Donaciones y subvenciones
Por otro lado, el mismo organismo recuerda que, además de hacer posible la actualización de conocimientos de los especialistas, la intervención de facultativos españoles en congresos resulta "esencial para propiciar la participación de los hospitales y centros de investigación españoles en ensayos clínicos internacionales, lo que a su vez supone importantes inversiones y ahorros de costes para los centros españoles y facilita a muchos pacientes un acceso temprano a nuevos tratamientos".
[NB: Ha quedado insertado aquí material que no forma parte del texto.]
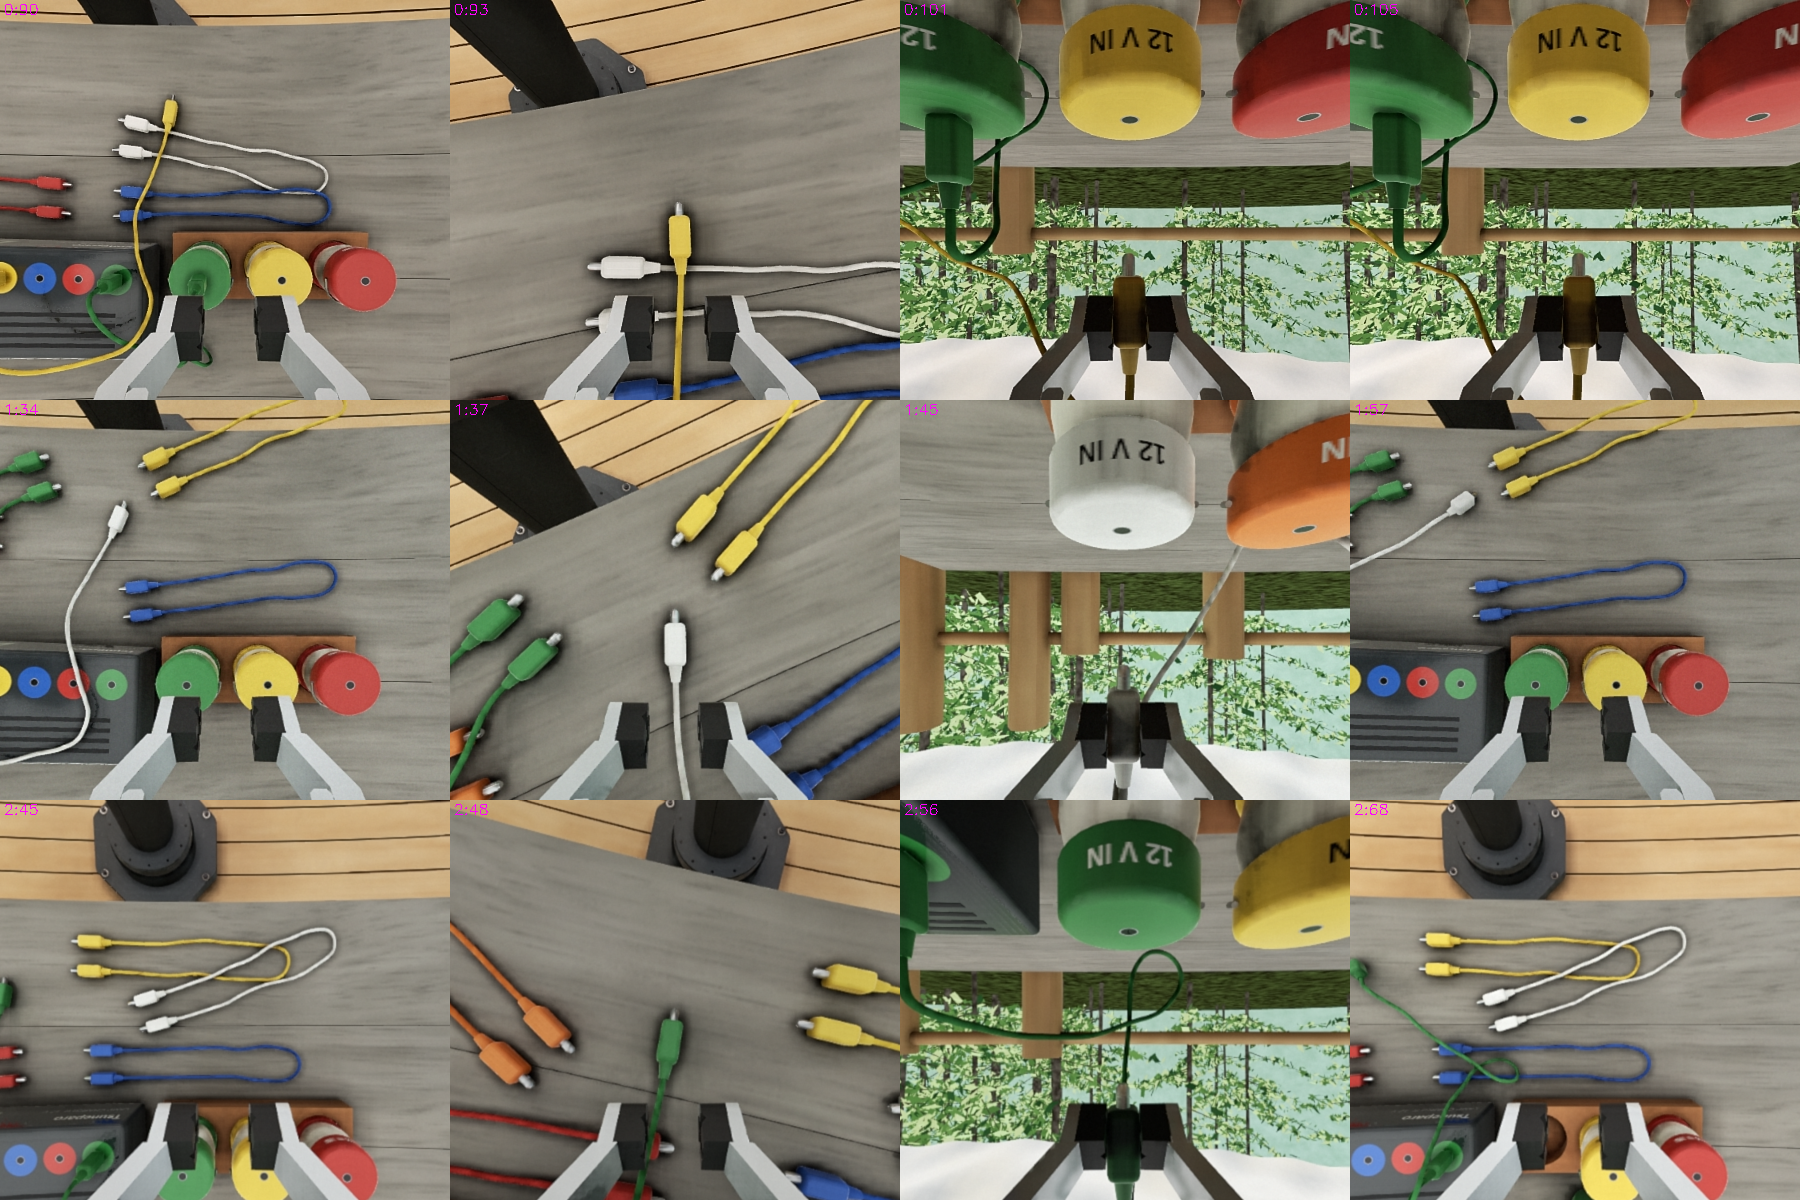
Los pagos a profesionales y organizaciones por prestación de servicios sumaron 84 millones de euros en 2018, una cantidad que se corresponde con las contraprestaciones por labores de asesoramiento, consultoría y ponencias en congresos. Estas remuneraciones, cuyas características y requisitos están delimitados en el Código de Buenas Prácticas de la Industria Farmacéutica, incluyen también los gastos necesarios para la prestación del servicio.

Por último, las compañías farmacéuticas hicieron donaciones y dieron subvenciones a organizaciones sanitarias que prestan servicios de asistencia sanitaria social o humanitaria por valor de 37,5 millones de euros. Estas aportaciones, que responden a peticiones de las propias organizaciones, "son siempre desinteresadas", ya que, en virtud del Código de Buenas Prácticas, no pueden constituir un incentivo para "la recomendación, prescripción, compra, suministro, venta o administración de medicamentos", recuerda Farmaindustria.